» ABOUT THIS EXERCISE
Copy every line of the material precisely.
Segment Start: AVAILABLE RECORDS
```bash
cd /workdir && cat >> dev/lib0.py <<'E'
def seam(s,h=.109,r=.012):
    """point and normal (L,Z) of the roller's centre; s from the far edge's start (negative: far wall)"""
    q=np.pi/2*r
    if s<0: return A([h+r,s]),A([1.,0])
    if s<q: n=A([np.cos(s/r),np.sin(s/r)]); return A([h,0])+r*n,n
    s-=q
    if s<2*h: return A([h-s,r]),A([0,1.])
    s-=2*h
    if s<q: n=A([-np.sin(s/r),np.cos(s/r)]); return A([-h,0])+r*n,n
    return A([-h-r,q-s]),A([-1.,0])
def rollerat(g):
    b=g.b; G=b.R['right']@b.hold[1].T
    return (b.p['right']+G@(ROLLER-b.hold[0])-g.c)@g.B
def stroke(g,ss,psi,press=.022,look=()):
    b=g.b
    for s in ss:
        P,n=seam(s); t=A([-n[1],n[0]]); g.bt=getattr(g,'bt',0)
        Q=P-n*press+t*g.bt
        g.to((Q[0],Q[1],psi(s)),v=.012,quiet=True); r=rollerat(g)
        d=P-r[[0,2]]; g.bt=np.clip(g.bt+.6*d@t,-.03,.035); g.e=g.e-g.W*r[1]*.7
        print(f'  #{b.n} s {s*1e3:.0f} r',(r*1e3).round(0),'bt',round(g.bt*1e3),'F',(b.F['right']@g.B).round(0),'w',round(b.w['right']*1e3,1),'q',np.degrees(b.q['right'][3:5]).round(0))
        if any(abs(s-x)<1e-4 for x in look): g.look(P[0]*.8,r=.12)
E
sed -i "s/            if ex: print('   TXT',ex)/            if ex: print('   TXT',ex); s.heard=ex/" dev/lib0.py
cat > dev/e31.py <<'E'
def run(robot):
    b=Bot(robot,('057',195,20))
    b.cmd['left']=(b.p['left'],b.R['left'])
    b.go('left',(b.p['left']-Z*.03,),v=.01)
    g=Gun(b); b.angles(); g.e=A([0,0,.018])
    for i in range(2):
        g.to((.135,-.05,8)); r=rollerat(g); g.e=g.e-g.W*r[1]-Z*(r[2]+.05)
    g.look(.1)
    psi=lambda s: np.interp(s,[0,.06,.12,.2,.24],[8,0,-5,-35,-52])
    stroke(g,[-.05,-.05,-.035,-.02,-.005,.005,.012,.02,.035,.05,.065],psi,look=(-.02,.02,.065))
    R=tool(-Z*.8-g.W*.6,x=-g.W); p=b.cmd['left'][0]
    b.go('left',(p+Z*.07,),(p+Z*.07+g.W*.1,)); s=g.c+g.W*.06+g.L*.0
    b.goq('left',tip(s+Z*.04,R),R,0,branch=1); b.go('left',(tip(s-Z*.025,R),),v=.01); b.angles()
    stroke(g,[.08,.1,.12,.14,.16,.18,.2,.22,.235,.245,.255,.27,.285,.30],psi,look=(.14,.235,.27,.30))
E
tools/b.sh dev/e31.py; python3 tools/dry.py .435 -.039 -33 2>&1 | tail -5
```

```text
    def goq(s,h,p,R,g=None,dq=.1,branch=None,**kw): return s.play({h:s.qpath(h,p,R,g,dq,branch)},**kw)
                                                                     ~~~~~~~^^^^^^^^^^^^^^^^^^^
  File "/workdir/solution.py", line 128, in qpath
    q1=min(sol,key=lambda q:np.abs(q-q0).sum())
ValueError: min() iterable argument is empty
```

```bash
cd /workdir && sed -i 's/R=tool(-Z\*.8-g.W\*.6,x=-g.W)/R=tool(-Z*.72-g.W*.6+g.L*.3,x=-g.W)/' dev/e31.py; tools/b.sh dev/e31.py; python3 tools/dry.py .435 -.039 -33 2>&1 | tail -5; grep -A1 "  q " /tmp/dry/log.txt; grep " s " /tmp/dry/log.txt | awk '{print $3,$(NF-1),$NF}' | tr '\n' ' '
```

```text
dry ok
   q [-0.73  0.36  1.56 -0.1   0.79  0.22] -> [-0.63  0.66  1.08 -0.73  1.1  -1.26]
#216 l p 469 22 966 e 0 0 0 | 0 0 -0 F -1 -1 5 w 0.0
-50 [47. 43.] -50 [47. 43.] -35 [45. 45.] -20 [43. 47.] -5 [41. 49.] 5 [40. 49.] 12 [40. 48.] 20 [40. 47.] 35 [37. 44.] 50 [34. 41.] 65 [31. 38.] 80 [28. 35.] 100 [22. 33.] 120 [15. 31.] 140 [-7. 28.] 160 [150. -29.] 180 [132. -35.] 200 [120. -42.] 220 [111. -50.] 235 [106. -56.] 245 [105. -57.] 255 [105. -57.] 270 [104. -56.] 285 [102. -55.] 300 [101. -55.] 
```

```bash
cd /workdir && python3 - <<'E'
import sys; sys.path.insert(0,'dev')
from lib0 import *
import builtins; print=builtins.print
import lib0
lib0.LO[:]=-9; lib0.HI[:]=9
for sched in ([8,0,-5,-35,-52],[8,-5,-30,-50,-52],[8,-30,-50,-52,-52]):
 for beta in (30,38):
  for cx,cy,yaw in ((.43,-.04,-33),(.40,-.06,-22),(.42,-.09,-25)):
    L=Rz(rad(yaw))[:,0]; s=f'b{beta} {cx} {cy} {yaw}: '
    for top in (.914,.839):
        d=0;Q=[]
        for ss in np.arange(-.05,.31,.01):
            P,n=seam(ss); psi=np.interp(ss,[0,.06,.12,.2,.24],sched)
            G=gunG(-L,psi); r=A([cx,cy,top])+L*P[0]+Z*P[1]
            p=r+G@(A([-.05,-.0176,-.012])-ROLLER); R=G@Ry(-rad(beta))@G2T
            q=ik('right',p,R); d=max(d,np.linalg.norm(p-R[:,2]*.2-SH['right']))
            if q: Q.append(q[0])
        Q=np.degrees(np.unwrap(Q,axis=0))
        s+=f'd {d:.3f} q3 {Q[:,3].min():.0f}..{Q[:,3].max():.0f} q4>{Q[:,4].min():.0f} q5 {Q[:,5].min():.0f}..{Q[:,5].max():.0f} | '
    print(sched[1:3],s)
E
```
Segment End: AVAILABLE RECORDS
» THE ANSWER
```bash
cd /workdir && cat >> dev/lib0.py <<'E'
def seam(s,h=.109,r=.012):
    """point and normal (L,Z) of the roller's centre; s from the far edge's start (negative: far wall)"""
    q=np.pi/2*r
    if s<0: return A([h+r,s]),A([1.,0])
    if s<q: n=A([np.cos(s/r),np.sin(s/r)]); return A([h,0])+r*n,n
    s-=q
    if s<2*h: return A([h-s,r]),A([0,1.])
    s-=2*h
    if s<q: n=A([-np.sin(s/r),np.cos(s/r)]); return A([-h,0])+r*n,n
    return A([-h-r,q-s]),A([-1.,0])
def rollerat(g):
    b=g.b; G=b.R['right']@b.hold[1].T
    return (b.p['right']+G@(ROLLER-b.hold[0])-g.c)@g.B
def stroke(g,ss,psi,press=.022,look=()):
    b=g.b
    for s in ss:
        P,n=seam(s); t=A([-n[1],n[0]]); g.bt=getattr(g,'bt',0)
        Q=P-n*press+t*g.bt
        g.to((Q[0],Q[1],psi(s)),v=.012,quiet=True); r=rollerat(g)
        d=P-r[[0,2]]; g.bt=np.clip(g.bt+.6*d@t,-.03,.035); g.e=g.e-g.W*r[1]*.7
        print(f'  #{b.n} s {s*1e3:.0f} r',(r*1e3).round(0),'bt',round(g.bt*1e3),'F',(b.F['right']@g.B).round(0),'w',round(b.w['right']*1e3,1),'q',np.degrees(b.q['right'][3:5]).round(0))
        if any(abs(s-x)<1e-4 for x in look): g.look(P[0]*.8,r=.12)
E
sed -i "s/            if ex: print('   TXT',ex)/            if ex: print('   TXT',ex); s.heard=ex/" dev/lib0.py
cat > dev/e31.py <<'E'
def run(robot):
    b=Bot(robot,('057',195,20))
    b.cmd['left']=(b.p['left'],b.R['left'])
    b.go('left',(b.p['left']-Z*.03,),v=.01)
    g=Gun(b); b.angles(); g.e=A([0,0,.018])
    for i in range(2):
        g.to((.135,-.05,8)); r=rollerat(g); g.e=g.e-g.W*r[1]-Z*(r[2]+.05)
    g.look(.1)
    psi=lambda s: np.interp(s,[0,.06,.12,.2,.24],[8,0,-5,-35,-52])
    stroke(g,[-.05,-.05,-.035,-.02,-.005,.005,.012,.02,.035,.05,.065],psi,look=(-.02,.02,.065))
    R=tool(-Z*.8-g.W*.6,x=-g.W); p=b.cmd['left'][0]
    b.go('left',(p+Z*.07,),(p+Z*.07+g.W*.1,)); s=g.c+g.W*.06+g.L*.0
    b.goq('left',tip(s+Z*.04,R),R,0,branch=1); b.go('left',(tip(s-Z*.025,R),),v=.01); b.angles()
    stroke(g,[.08,.1,.12,.14,.16,.18,.2,.22,.235,.245,.255,.27,.285,.30],psi,look=(.14,.235,.27,.30))
E
tools/b.sh dev/e31.py; python3 tools/dry.py .435 -.039 -33 2>&1 | tail -5
```

```text
    def goq(s,h,p,R,g=None,dq=.1,branch=None,**kw): return s.play({h:s.qpath(h,p,R,g,dq,branch)},**kw)
                                                                     ~~~~~~~^^^^^^^^^^^^^^^^^^^
  File "/workdir/solution.py", line 128, in qpath
    q1=min(sol,key=lambda q:np.abs(q-q0).sum())
ValueError: min() iterable argument is empty
```

```bash
cd /workdir && sed -i 's/R=tool(-Z\*.8-g.W\*.6,x=-g.W)/R=tool(-Z*.72-g.W*.6+g.L*.3,x=-g.W)/' dev/e31.py; tools/b.sh dev/e31.py; python3 tools/dry.py .435 -.039 -33 2>&1 | tail -5; grep -A1 "  q " /tmp/dry/log.txt; grep " s " /tmp/dry/log.txt | awk '{print $3,$(NF-1),$NF}' | tr '\n' ' '
```

```text
dry ok
   q [-0.73  0.36  1.56 -0.1   0.79  0.22] -> [-0.63  0.66  1.08 -0.73  1.1  -1.26]
#216 l p 469 22 966 e 0 0 0 | 0 0 -0 F -1 -1 5 w 0.0
-50 [47. 43.] -50 [47. 43.] -35 [45. 45.] -20 [43. 47.] -5 [41. 49.] 5 [40. 49.] 12 [40. 48.] 20 [40. 47.] 35 [37. 44.] 50 [34. 41.] 65 [31. 38.] 80 [28. 35.] 100 [22. 33.] 120 [15. 31.] 140 [-7. 28.] 160 [150. -29.] 180 [132. -35.] 200 [120. -42.] 220 [111. -50.] 235 [106. -56.] 245 [105. -57.] 255 [105. -57.] 270 [104. -56.] 285 [102. -55.] 300 [101. -55.] 
```

```bash
cd /workdir && python3 - <<'E'
import sys; sys.path.insert(0,'dev')
from lib0 import *
import builtins; print=builtins.print
import lib0
lib0.LO[:]=-9; lib0.HI[:]=9
for sched in ([8,0,-5,-35,-52],[8,-5,-30,-50,-52],[8,-30,-50,-52,-52]):
 for beta in (30,38):
  for cx,cy,yaw in ((.43,-.04,-33),(.40,-.06,-22),(.42,-.09,-25)):
    L=Rz(rad(yaw))[:,0]; s=f'b{beta} {cx} {cy} {yaw}: '
    for top in (.914,.839):
        d=0;Q=[]
        for ss in np.arange(-.05,.31,.01):
            P,n=seam(ss); psi=np.interp(ss,[0,.06,.12,.2,.24],sched)
            G=gunG(-L,psi); r=A([cx,cy,top])+L*P[0]+Z*P[1]
            p=r+G@(A([-.05,-.0176,-.012])-ROLLER); R=G@Ry(-rad(beta))@G2T
            q=ik('right',p,R); d=max(d,np.linalg.norm(p-R[:,2]*.2-SH['right']))
            if q: Q.append(q[0])
        Q=np.degrees(np.unwrap(Q,axis=0))
        s+=f'd {d:.3f} q3 {Q[:,3].min():.0f}..{Q[:,3].max():.0f} q4>{Q[:,4].min():.0f} q5 {Q[:,5].min():.0f}..{Q[:,5].max():.0f} | '
    print(sched[1:3],s)
E
```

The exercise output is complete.